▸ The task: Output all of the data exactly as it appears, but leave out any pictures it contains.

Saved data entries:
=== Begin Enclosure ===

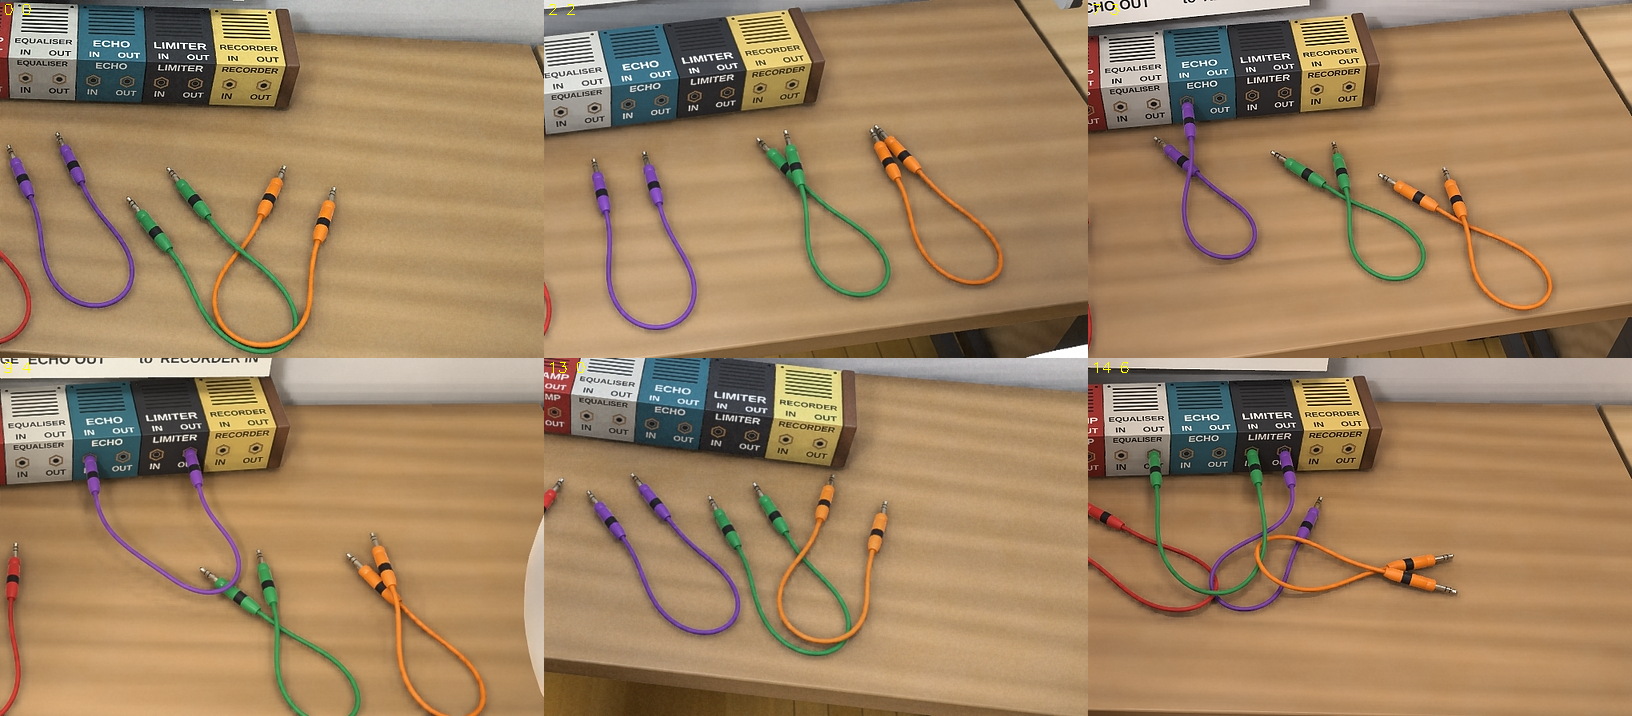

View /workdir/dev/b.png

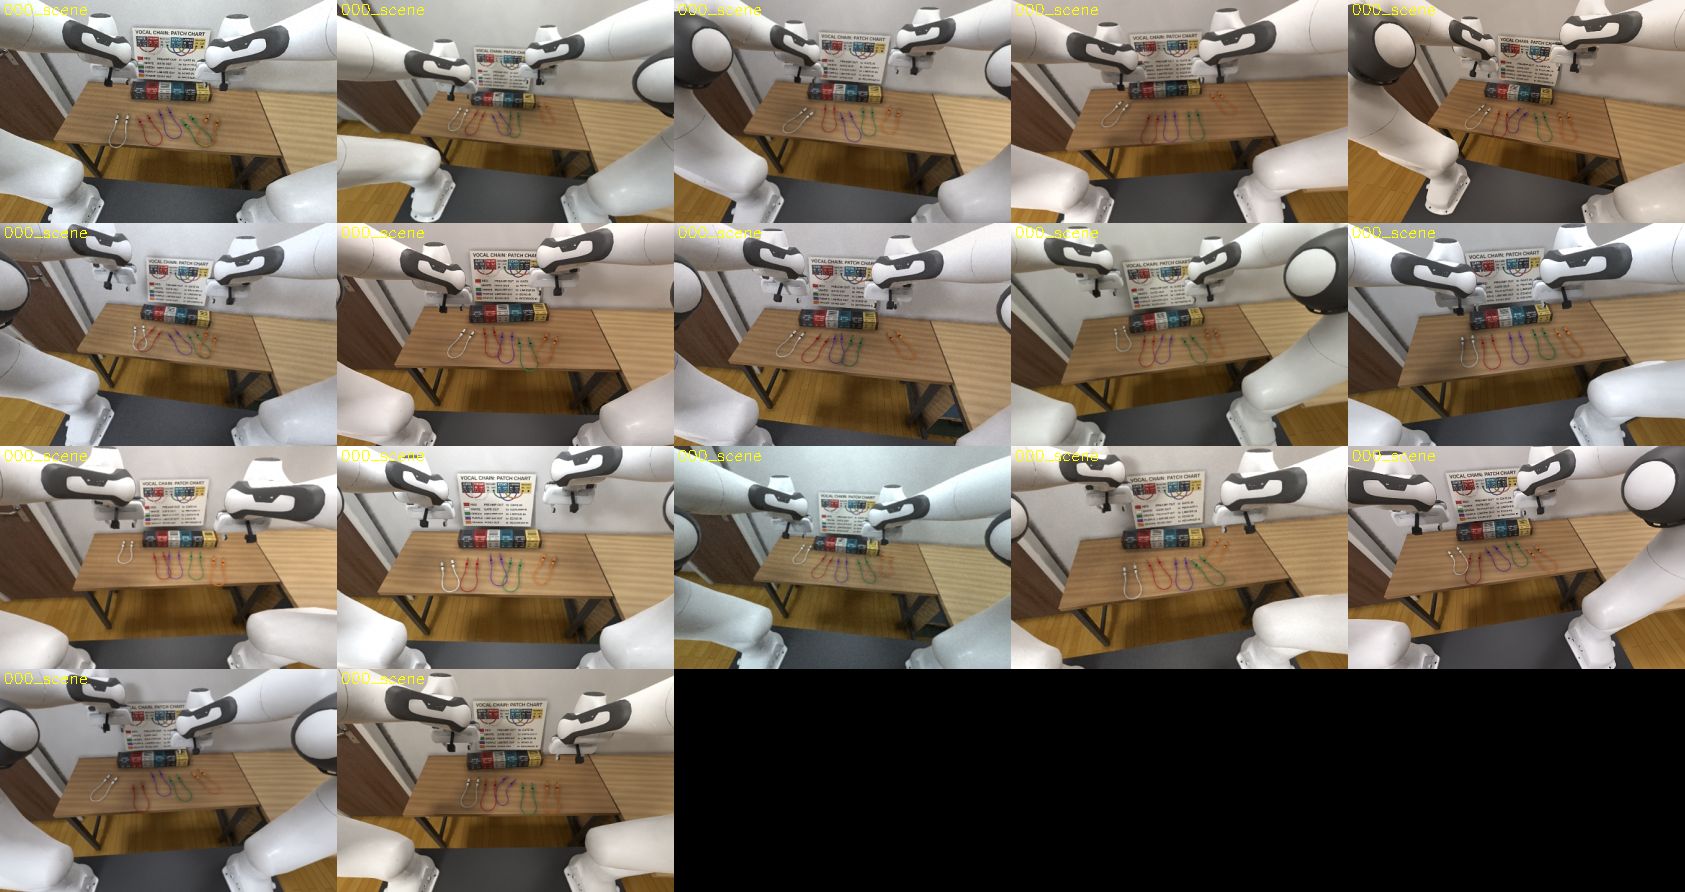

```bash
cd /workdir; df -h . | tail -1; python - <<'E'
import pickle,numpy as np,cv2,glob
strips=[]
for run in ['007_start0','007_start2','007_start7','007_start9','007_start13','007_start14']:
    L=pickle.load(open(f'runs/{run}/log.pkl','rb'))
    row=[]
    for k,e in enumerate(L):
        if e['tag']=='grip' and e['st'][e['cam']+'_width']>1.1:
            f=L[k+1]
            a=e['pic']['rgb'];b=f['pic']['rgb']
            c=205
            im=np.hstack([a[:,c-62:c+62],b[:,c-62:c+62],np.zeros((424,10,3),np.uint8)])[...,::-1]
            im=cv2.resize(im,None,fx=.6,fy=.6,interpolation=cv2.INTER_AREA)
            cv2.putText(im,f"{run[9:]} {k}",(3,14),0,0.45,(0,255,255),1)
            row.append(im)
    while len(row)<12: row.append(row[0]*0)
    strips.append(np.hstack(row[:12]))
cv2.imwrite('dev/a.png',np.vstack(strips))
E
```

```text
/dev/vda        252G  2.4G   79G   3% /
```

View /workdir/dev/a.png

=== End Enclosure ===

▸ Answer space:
View /workdir/dev/b.png


```bash
cd /workdir; df -h . | tail -1; python - <<'E'
import pickle,numpy as np,cv2,glob
strips=[]
for run in ['007_start0','007_start2','007_start7','007_start9','007_start13','007_start14']:
    L=pickle.load(open(f'runs/{run}/log.pkl','rb'))
    row=[]
    for k,e in enumerate(L):
        if e['tag']=='grip' and e['st'][e['cam']+'_width']>1.1:
            f=L[k+1]
            a=e['pic']['rgb'];b=f['pic']['rgb']
            c=205
            im=np.hstack([a[:,c-62:c+62],b[:,c-62:c+62],np.zeros((424,10,3),np.uint8)])[...,::-1]
            im=cv2.resize(im,None,fx=.6,fy=.6,interpolation=cv2.INTER_AREA)
            cv2.putText(im,f"{run[9:]} {k}",(3,14),0,0.45,(0,255,255),1)
            row.append(im)
    while len(row)<12: row.append(row[0]*0)
    strips.append(np.hstack(row[:12]))
cv2.imwrite('dev/a.png',np.vstack(strips))
E
```

```text
/dev/vda        252G  2.4G   79G   3% /
```

View /workdir/dev/a.png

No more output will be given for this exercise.